Leone B J, Watke C M, Osgood C F, Richardson K M, Brittin K B, White W D, King C L
Department of Anesthesiology, Duke University Medical Center, Durham, NC, USA.
J Cardiothorac Vasc Anesth. 1998 Aug;12(4):393-6. doi: 10.1016/s1053-0770(98)90190-2.
To observe and define the degree of change in hemoglobin oxygen affinity induced by hypothermic extracorporeal circulation (ECC).
A prospective, nonrandomized, observational study.
A single university medical center.
Seventeen patients presenting for elective cardiac surgery.
Systemic hypothermia during ECC.
During and after ECC, simultaneous arterial and mixed-venous whole-blood samples were obtained and immediately analyzed for gas tensions and hemoglobin saturation. Samples were obtained during the following times on ECC: initially after cardiopulmonary bypass onset during normothermia (37 degrees C), after cooling to 32 degrees C, and after rewarming to 37 degrees C. A fourth sample was obtained 10 to 20 minutes after discontinuation of cardiopulmonary bypass. Extracorporeal pump flow and thermodilution-determined cardiac output were also recorded for calculation of oxygen delivery and consumption. Mixed-venous results were used to calculate in vivo the blood gas tension at which hemoglobin was 50% saturated with oxygen (P50). There were no differences in P50 for the 17 patients by analysis of variance (ANOVA) for repeated measures with paired t-test with Bonferroni correction. Furthermore, no change in P50 was observed during the course of cooling and rewarming in any individual patient's samples. Oxygen delivery decreased after hypothermia and rewarming from mild hypothermia; oxygen consumption was decreased after rewarming and markedly increased after discontinuation from ECC.

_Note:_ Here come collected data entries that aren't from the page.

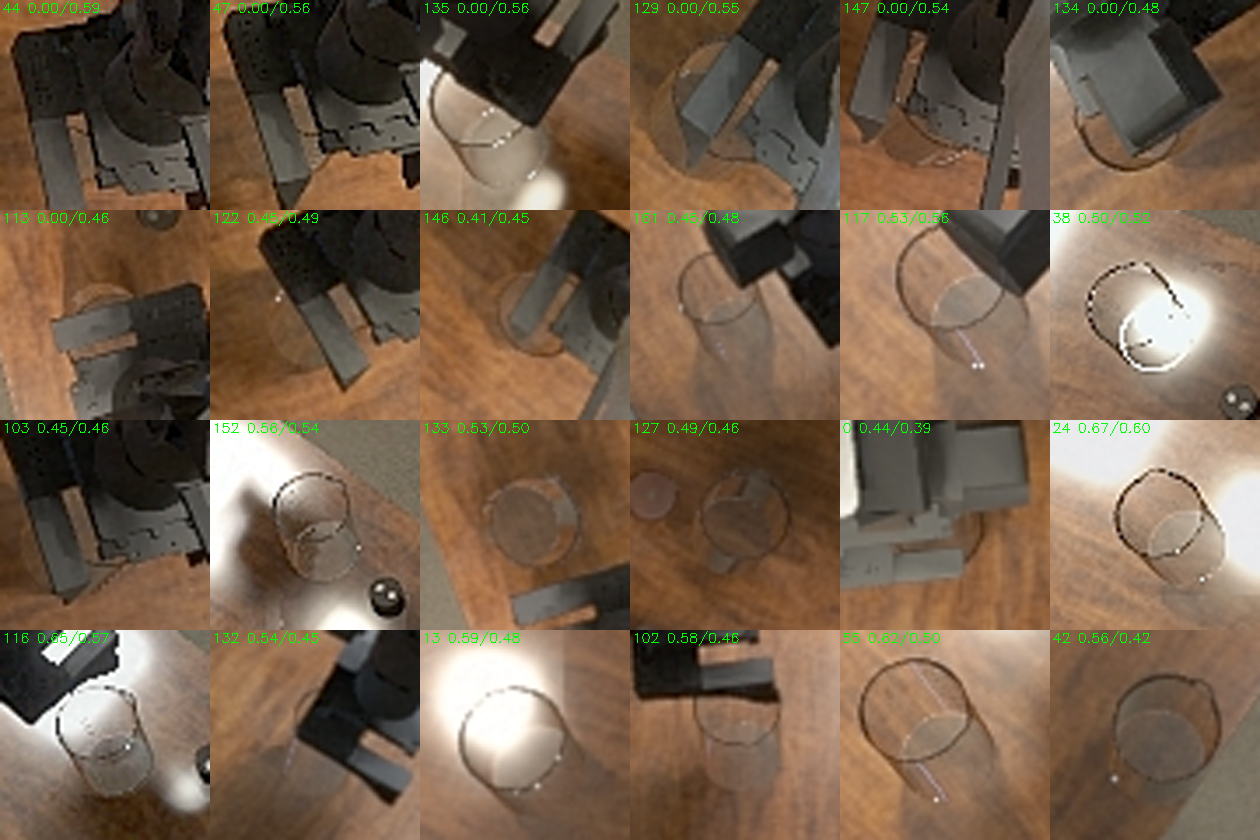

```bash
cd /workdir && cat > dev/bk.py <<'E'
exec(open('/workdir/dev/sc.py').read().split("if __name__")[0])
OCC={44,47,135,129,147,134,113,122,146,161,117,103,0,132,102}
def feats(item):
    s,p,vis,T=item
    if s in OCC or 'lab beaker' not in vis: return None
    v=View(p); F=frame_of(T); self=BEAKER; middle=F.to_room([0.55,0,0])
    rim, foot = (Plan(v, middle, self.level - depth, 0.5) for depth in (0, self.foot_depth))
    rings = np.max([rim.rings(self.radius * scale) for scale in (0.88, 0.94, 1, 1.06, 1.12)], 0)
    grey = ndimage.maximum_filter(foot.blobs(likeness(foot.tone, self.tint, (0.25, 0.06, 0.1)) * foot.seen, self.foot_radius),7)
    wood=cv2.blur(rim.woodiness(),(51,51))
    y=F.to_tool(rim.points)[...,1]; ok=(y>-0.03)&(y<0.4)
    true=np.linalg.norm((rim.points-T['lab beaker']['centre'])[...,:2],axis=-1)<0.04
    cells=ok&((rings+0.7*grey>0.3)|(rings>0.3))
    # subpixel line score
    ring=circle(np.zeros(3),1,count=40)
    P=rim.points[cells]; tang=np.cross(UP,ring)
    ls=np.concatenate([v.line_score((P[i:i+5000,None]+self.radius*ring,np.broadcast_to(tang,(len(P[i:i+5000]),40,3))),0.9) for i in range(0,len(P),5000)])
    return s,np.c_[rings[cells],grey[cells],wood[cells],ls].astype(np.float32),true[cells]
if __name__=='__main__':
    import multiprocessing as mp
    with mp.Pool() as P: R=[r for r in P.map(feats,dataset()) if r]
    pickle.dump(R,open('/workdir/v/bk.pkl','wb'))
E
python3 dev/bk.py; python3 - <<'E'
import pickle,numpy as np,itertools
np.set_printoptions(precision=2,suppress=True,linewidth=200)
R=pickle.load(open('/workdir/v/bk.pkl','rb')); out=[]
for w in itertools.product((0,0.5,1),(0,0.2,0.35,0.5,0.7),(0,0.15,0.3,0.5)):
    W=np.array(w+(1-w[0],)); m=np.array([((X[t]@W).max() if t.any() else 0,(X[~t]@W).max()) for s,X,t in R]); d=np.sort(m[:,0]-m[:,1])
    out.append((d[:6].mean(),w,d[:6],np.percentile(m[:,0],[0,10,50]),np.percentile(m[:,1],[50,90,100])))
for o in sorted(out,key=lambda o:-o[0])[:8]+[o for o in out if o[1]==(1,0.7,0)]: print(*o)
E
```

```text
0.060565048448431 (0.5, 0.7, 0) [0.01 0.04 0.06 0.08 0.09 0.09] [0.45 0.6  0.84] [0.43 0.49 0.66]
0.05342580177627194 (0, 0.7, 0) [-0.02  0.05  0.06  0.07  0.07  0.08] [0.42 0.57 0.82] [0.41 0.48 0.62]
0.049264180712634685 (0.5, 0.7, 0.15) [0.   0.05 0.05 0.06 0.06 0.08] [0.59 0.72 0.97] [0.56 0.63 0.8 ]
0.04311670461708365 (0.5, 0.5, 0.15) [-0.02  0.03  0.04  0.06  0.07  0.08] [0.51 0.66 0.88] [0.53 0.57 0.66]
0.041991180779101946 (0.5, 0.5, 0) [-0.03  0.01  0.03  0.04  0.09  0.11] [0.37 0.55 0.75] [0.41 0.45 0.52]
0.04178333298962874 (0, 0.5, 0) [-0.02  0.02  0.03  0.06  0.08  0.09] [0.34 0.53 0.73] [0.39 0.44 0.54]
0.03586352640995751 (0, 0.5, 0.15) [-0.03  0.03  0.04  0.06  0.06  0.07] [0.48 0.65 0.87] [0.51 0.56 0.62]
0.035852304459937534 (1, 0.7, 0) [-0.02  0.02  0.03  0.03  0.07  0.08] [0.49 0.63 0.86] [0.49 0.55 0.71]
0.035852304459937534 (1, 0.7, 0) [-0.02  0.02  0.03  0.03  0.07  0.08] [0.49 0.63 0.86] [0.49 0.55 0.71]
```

Mild hypothermia to 32 degrees C during ECC does not result in in vivo alterations in oxyhemoglobin dissociation and thus does not induce changes in oxygen delivery to peripheral tissues. However, oxygen usage appears to be markedly increased after cardiopulmonary bypass.
观察并确定低温体外循环(ECC)引起的血红蛋白氧亲和力的变化程度。
一项前瞻性、非随机、观察性研究。
一家大学医学中心。
17例择期心脏手术患者。
ECC期间全身低温。
在ECC期间及之后,同时采集动脉血和混合静脉全血样本,并立即分析气体张力和血红蛋白饱和度。在ECC的以下时段采集样本:体外循环开始后常温(37℃)时、冷却至32℃后、复温至37℃后。在体外循环停止后10至20分钟采集第四份样本。还记录体外循环泵流量和热稀释法测定的心输出量,以计算氧输送和氧消耗。使用混合静脉血结果在体内计算血红蛋白氧饱和度为50%时的血气张力(P50)。通过重复测量方差分析(ANOVA)和Bonferroni校正的配对t检验,17例患者的P50无差异。此外,在任何个体患者样本的冷却和复温过程中,均未观察到P50的变化。低温及从轻度低温复温后氧输送减少;复温后氧消耗减少,体外循环停止后显著增加。
ECC期间轻度低温至32℃不会导致体内氧合血红蛋白解离的改变,因此不会引起外周组织氧输送的变化。然而,体外循环后氧消耗似乎显著增加。